Date: 2026-06-03 Status: Accepted
Context: With the repo made public, a community support channel was needed. GitHub Issues was already in use for bug tracking.
Decision: GitHub Discussions for questions and ideas; GitHub Issues for confirmed bugs and accepted feature work only.
Consequences:
- Mixing Q&A and bug tracking in Issues makes triage harder and creates noise for contributors monitoring the issue tracker.
- Discussions has separate categories (General, Ideas, Show and Tell, Bugs) so contributors know where to post without polluting the bug tracker.
- The Bugs discussion category explicitly redirects to Issues once the report is confirmed - the two channels are complementary, not competing.
- CONTRIBUTING.md, SUPPORT.md, README and the FAQ page all direct users to Discussions first.
Date: 2026-06-03 Status: Accepted
Context: Several features require real sensor readings that cannot be simulated: Isolation Forest model training (needs 1-2 weeks of genuine fault/normal data), hardware testing across all 4 nodes, and the node enclosure design (needs breadboard prototyping to confirm fitment).
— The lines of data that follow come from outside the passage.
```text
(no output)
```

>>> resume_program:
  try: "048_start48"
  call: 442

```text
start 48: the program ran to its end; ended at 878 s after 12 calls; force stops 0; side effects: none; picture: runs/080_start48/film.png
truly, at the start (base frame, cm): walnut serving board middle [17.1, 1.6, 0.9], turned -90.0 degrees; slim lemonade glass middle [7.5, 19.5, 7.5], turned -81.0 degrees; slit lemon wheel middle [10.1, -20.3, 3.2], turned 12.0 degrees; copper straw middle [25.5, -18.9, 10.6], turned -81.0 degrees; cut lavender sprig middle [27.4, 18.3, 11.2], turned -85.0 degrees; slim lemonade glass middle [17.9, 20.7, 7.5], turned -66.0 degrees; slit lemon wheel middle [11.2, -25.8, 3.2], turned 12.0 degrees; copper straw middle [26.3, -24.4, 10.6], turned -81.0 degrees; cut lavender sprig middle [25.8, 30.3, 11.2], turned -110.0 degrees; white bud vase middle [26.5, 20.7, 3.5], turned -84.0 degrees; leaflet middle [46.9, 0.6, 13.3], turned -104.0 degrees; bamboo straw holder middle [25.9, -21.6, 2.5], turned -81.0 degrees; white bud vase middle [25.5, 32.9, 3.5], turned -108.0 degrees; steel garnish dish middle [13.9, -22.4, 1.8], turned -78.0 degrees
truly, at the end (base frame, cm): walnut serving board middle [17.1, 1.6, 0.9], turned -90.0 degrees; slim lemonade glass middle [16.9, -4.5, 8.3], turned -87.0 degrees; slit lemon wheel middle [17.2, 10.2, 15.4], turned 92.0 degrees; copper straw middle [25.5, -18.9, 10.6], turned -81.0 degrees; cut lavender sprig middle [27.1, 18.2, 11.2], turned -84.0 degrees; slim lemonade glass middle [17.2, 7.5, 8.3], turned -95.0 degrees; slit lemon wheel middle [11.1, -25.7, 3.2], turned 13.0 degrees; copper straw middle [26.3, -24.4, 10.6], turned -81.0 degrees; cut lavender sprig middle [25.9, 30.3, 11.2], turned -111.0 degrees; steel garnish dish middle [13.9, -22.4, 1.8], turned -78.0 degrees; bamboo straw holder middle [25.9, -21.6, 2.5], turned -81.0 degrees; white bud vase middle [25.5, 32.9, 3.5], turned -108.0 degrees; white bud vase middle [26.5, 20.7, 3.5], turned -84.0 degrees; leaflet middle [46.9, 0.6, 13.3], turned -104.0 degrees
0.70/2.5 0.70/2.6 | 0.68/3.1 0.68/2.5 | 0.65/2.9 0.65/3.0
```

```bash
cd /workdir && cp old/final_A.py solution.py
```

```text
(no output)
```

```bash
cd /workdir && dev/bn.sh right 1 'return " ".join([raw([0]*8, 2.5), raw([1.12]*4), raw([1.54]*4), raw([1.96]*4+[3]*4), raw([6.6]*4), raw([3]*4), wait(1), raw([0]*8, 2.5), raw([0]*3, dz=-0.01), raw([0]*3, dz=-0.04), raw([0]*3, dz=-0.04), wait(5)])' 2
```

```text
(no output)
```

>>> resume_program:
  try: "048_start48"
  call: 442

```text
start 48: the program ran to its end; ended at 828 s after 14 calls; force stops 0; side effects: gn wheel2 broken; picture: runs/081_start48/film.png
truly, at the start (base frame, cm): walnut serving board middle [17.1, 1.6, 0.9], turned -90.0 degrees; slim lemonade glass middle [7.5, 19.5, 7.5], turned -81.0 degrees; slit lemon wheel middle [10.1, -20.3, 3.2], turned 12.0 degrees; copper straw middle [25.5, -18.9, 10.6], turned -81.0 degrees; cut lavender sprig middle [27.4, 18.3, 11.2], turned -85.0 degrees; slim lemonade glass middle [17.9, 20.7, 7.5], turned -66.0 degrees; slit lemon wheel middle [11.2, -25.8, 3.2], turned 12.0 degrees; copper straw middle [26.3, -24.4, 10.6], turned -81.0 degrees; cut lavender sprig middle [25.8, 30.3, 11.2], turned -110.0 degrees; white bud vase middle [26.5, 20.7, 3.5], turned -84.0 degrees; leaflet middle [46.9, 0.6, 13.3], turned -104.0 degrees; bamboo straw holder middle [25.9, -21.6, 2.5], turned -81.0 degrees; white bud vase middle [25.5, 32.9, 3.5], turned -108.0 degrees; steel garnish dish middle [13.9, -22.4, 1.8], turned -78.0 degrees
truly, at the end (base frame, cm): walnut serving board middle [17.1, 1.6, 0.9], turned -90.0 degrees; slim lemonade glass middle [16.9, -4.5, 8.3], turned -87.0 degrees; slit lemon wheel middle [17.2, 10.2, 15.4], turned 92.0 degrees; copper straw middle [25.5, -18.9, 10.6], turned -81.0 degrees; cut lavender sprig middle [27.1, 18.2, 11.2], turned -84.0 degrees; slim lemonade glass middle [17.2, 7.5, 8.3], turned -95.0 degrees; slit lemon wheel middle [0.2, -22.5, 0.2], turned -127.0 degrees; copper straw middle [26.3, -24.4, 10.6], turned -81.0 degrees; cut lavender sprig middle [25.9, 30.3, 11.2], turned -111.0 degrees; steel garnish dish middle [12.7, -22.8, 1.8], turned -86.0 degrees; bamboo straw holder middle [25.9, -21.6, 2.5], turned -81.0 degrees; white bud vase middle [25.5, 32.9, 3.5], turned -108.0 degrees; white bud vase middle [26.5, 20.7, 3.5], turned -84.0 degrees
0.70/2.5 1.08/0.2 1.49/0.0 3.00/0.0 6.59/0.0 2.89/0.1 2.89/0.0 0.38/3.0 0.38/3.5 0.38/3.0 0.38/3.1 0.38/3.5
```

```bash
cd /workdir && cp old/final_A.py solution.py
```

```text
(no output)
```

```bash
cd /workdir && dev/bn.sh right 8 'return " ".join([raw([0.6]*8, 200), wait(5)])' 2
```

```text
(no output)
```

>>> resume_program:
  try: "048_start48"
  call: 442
These items are tracked in suggestions/README.md (local only, gitignored) and docs/VERIFICATION.md.
Decision: Do not attempt these items until all four physical nodes (ESP32, STM32 Black Pill, Arduino Nano, Raspberry Pi Pico 2W) are assembled and producing real telemetry. No software workaround will substitute for this.
Blocked items:
- Custom node enclosure design - after all 4 nodes tested on breadboard; options: 3D print (Aston lab), laser cut acrylic, CNC aluminium
- Hardware testing - full sensor suite on all 4 boards; see hardware/wiring/ for pinouts
- Train Isolation Forest - after 1-2 weeks of real telemetry, run backend/ml/train.py and evaluate with evaluate.py
Consequences:
- The ML scoring route already exists and returns a default score of 0.0 until a real model.pkl is present. The system is fully functional without the trained model.
- All firmware code is written and ready; hardware testing is the only remaining gate.
- No code changes are required to unblock these items - the work is purely physical assembly and data collection.